Bei seinen Worten spürte ich, wie sich mein Herz zusammenzog. Ich habe mir erhofft, dass er mehr Verstädnlichkeit zeigt und nicht solche Sachen behauptet.

Die Tränen stiegen mir wieder ins Gesicht und ich suchte Argumente zusammen, die beweisen, dass es echt war.

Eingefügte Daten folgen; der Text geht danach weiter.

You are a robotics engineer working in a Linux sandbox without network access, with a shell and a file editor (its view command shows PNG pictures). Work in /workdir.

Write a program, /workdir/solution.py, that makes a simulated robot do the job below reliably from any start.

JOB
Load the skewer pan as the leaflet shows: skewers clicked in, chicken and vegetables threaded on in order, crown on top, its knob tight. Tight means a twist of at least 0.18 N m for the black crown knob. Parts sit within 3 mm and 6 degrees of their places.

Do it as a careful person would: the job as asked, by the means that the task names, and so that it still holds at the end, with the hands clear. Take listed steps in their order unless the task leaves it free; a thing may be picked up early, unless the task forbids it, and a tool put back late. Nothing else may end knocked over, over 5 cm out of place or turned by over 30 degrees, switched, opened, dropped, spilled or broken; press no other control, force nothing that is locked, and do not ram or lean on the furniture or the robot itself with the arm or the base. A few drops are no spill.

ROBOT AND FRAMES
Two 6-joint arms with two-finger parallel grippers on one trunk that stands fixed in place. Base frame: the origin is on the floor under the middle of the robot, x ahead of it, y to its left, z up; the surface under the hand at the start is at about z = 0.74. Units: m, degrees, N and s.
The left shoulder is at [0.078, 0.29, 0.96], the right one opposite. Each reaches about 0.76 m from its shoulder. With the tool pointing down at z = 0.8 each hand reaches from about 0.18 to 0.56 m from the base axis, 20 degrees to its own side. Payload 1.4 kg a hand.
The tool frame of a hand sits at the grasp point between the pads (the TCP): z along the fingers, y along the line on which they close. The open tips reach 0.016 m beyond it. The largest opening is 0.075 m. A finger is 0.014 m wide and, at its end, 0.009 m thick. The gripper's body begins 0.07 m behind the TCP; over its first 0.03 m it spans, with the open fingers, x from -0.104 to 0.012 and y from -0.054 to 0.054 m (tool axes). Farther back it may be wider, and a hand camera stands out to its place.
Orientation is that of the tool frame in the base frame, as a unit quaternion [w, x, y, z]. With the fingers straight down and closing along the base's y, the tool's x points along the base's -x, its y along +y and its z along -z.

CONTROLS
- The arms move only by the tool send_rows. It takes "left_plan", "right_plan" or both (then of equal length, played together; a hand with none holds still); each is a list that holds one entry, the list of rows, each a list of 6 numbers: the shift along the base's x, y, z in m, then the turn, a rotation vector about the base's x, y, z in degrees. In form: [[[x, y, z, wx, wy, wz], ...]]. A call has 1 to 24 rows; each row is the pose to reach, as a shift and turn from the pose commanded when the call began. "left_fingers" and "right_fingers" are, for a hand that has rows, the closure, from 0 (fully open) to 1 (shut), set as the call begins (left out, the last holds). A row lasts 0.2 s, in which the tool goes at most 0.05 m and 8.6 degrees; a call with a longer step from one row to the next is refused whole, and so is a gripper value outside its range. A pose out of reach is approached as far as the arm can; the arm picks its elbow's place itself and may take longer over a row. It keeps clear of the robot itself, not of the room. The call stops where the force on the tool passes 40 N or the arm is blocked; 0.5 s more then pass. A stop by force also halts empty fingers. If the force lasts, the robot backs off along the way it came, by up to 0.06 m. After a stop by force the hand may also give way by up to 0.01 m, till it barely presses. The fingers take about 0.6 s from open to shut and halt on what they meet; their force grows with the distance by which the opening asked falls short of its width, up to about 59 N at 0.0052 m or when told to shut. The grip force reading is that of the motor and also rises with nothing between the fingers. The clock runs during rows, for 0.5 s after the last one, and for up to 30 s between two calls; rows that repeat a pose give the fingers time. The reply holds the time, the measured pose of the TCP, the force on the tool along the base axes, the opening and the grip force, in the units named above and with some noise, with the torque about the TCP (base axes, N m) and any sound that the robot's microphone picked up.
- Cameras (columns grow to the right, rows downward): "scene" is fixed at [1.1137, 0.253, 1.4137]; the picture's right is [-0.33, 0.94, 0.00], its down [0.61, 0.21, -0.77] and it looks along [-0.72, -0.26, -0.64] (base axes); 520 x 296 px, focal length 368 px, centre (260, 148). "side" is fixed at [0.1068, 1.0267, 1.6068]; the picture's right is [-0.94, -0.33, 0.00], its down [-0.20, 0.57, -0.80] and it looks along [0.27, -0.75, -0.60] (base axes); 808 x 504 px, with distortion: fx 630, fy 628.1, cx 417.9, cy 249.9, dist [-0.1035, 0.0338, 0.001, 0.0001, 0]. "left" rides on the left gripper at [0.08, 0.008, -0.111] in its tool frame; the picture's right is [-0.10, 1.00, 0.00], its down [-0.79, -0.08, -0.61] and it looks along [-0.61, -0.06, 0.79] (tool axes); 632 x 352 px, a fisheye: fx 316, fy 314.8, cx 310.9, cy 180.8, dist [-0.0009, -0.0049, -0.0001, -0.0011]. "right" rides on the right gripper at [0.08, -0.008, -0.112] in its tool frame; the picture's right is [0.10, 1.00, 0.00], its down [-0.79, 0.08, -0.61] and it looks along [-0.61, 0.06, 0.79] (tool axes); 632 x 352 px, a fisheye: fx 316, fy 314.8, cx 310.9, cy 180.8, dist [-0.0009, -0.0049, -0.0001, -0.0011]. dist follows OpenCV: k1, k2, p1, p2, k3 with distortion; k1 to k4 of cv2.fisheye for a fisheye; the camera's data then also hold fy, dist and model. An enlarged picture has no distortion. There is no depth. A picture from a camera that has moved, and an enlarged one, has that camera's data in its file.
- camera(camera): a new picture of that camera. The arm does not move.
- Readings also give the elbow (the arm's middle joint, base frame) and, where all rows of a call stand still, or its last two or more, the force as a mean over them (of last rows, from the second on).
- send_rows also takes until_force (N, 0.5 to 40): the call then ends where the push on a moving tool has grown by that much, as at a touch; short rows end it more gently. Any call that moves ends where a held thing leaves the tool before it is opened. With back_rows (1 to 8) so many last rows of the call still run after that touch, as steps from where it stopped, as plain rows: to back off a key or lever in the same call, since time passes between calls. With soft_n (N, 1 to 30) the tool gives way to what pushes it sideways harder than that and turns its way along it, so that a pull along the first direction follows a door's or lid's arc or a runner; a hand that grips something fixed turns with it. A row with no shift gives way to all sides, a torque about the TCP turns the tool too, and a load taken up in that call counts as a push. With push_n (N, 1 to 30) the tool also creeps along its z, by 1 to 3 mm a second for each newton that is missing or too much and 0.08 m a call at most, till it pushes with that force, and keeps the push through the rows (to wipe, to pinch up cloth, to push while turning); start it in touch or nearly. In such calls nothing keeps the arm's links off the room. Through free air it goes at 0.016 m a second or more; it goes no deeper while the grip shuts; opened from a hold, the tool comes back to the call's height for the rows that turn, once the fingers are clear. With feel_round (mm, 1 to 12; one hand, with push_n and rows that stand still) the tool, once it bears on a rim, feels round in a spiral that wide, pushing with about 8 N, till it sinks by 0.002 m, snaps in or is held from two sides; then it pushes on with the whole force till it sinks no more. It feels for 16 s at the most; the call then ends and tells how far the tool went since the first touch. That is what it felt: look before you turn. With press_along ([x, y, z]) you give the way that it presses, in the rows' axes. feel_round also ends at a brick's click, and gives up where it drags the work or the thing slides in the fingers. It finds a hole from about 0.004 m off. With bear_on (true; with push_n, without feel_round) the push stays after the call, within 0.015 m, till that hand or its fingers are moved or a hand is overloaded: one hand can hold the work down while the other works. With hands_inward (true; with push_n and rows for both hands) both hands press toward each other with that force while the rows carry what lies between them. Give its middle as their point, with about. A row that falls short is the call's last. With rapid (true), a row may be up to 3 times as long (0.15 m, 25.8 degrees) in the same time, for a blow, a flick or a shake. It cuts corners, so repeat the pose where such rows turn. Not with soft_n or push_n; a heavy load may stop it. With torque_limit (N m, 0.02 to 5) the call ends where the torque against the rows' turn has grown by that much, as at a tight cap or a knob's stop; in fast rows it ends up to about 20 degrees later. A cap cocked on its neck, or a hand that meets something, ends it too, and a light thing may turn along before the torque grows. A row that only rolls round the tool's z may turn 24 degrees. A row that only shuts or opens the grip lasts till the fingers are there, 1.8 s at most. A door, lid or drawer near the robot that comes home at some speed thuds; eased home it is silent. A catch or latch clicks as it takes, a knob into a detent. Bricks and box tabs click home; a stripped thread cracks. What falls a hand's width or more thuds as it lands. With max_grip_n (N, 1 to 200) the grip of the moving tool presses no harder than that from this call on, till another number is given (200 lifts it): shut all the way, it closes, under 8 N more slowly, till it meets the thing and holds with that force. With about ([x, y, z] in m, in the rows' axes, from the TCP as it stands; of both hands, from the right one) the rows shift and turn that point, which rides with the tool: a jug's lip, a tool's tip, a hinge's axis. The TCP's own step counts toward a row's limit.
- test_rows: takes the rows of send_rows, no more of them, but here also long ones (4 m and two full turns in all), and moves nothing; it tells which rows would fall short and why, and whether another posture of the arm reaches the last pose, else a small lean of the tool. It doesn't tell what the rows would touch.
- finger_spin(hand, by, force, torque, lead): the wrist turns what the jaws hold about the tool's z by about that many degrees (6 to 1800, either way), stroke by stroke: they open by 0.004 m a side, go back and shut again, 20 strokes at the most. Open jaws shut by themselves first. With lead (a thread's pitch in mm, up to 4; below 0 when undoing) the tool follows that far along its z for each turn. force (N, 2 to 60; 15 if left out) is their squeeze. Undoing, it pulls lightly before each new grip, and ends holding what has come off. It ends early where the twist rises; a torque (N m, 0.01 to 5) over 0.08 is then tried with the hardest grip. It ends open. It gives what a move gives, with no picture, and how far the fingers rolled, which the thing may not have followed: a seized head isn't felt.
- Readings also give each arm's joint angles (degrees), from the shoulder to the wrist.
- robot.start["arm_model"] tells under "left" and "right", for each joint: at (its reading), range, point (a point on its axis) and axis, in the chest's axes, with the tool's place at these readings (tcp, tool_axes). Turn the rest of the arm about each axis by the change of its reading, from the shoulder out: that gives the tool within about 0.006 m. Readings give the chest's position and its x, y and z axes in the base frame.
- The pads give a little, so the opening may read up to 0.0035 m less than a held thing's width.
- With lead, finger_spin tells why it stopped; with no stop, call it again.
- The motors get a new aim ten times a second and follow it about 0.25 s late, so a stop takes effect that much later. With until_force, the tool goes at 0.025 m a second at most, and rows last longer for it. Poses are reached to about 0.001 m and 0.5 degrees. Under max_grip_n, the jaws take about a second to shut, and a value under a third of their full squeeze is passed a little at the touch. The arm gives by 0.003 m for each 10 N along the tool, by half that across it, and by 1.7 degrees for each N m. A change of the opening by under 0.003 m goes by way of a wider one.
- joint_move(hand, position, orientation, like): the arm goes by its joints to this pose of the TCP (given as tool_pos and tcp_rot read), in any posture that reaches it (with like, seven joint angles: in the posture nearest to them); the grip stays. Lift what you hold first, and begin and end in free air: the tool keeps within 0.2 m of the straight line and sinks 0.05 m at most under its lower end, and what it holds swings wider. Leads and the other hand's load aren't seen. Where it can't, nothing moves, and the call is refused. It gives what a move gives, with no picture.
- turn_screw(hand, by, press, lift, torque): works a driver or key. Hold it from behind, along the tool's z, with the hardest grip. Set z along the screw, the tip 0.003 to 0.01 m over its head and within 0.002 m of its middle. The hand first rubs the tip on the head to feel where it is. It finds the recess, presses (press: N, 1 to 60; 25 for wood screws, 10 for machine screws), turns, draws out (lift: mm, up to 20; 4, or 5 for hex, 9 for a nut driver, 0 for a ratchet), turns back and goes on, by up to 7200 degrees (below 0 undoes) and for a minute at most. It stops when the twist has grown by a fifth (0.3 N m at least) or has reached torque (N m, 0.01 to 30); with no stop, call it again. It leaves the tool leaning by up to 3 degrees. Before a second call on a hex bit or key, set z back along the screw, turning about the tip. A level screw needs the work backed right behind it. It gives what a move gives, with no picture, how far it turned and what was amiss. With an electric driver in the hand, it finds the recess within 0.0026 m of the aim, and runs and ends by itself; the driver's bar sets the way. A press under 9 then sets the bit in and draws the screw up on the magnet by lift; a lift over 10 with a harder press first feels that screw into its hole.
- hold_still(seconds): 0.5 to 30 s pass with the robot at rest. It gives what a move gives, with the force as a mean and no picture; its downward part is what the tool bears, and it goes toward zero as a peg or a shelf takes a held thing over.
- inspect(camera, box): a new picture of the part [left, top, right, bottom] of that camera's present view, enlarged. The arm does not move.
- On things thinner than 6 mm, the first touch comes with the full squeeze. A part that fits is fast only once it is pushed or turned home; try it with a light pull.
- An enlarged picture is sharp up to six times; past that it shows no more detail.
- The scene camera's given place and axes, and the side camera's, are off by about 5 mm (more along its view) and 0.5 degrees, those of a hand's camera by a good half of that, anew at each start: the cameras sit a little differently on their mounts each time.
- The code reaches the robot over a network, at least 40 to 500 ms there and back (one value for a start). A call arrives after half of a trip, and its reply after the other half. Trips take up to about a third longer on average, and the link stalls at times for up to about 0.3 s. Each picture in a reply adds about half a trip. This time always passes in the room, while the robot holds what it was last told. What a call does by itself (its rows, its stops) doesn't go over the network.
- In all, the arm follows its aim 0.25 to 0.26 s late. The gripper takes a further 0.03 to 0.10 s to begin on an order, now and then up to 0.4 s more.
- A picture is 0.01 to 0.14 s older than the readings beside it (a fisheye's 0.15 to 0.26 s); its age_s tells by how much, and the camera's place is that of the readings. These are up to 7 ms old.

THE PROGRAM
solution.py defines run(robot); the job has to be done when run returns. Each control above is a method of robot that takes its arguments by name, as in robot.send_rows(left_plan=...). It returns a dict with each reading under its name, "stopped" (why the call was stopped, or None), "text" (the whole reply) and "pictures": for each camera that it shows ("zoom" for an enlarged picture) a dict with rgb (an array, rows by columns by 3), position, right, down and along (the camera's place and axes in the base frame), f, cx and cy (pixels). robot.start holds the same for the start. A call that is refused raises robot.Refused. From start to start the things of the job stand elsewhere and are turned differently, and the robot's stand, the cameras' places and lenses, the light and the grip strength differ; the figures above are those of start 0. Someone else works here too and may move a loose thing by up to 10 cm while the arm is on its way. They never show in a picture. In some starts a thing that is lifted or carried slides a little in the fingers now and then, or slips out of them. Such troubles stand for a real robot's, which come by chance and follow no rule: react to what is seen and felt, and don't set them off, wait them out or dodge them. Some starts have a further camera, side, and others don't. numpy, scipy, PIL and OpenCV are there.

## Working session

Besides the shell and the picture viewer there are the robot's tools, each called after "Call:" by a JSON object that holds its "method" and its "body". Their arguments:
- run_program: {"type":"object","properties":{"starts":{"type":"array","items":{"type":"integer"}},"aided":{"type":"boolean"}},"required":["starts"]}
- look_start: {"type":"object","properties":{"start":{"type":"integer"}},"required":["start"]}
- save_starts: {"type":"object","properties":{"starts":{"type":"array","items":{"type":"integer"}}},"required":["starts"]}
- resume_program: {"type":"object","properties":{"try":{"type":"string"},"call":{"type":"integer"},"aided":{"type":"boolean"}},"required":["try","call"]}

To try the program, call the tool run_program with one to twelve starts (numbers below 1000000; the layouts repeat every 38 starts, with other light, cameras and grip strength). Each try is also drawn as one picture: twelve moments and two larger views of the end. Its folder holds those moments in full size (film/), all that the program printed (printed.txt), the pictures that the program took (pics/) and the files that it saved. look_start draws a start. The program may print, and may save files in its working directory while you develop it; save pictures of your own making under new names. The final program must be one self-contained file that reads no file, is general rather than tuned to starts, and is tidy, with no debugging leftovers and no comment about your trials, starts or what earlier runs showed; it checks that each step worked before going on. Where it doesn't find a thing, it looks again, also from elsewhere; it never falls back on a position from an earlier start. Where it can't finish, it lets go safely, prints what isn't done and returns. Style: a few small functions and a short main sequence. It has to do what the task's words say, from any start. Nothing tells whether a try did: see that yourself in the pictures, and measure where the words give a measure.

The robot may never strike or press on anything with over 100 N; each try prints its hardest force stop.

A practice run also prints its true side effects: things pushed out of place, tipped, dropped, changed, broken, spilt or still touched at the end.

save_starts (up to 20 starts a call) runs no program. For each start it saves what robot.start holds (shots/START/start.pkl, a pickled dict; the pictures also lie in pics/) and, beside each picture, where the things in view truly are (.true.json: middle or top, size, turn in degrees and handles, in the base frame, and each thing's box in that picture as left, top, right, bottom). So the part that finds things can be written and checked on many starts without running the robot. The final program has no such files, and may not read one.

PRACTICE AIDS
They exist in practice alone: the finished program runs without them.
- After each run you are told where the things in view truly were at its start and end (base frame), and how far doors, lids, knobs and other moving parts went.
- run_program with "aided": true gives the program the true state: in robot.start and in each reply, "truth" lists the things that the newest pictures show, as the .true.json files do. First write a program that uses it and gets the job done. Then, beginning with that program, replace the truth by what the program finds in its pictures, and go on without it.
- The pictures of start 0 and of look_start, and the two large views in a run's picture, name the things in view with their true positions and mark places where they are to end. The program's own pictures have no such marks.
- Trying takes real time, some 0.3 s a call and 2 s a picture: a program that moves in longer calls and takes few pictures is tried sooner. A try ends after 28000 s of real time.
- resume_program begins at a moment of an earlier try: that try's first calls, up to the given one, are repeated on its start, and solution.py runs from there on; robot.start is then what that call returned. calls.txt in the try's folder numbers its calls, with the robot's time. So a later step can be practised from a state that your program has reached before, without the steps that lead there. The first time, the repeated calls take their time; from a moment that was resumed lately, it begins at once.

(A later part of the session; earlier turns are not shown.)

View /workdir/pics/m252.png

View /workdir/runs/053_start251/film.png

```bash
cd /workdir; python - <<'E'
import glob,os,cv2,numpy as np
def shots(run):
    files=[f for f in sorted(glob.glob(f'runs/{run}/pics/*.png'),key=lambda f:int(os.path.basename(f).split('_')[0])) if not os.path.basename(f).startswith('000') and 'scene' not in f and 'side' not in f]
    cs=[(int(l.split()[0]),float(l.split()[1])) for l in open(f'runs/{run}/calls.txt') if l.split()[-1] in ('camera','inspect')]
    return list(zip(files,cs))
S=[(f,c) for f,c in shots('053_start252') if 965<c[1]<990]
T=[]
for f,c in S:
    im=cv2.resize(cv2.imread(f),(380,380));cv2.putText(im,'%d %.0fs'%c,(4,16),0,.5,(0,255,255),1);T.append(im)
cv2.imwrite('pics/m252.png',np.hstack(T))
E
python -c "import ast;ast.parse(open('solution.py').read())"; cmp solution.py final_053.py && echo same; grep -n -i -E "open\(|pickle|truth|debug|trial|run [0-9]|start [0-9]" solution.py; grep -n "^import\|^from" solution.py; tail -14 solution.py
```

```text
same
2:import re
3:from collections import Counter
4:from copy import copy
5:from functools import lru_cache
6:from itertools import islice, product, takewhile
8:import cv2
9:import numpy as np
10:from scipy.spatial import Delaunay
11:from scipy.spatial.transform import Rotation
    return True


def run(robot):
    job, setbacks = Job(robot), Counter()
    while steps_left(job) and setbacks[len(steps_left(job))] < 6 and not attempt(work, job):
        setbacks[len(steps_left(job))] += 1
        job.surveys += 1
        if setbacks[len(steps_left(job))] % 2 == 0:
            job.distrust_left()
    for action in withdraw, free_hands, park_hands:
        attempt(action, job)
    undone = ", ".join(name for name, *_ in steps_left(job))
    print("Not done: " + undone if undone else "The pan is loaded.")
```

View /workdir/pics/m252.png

"Aber es hat sich so echt angefühlt! Der Ort war auch real und er wusste wie viele Tage ich geschlafen habe. Er wusste auch, dass die Sonne untergegangen war und was passiert ist. Er wusste alles."

"Tut mir Leid Evie, aber ich bin ehrlich zu dir." setzte er an "Du hast wahrscheinlich in deinem Unterbewusstsein halluziniert. Jeremy ist tot. Jeremy ist irgendwo anders, aber nicht real und nicht in deinem Kopf. Du hast viel durchgemacht, du wurdest betrogen. Danach bist du in Ohnmacht gefallen, aus der du nicht aufgewacht wärst, hätte ich dich nicht gefunden. Ich selbst weiß nicht was nach dem Tod ist, aber ich glaube nicht, dass Jeremy real war. Tut mir Leid."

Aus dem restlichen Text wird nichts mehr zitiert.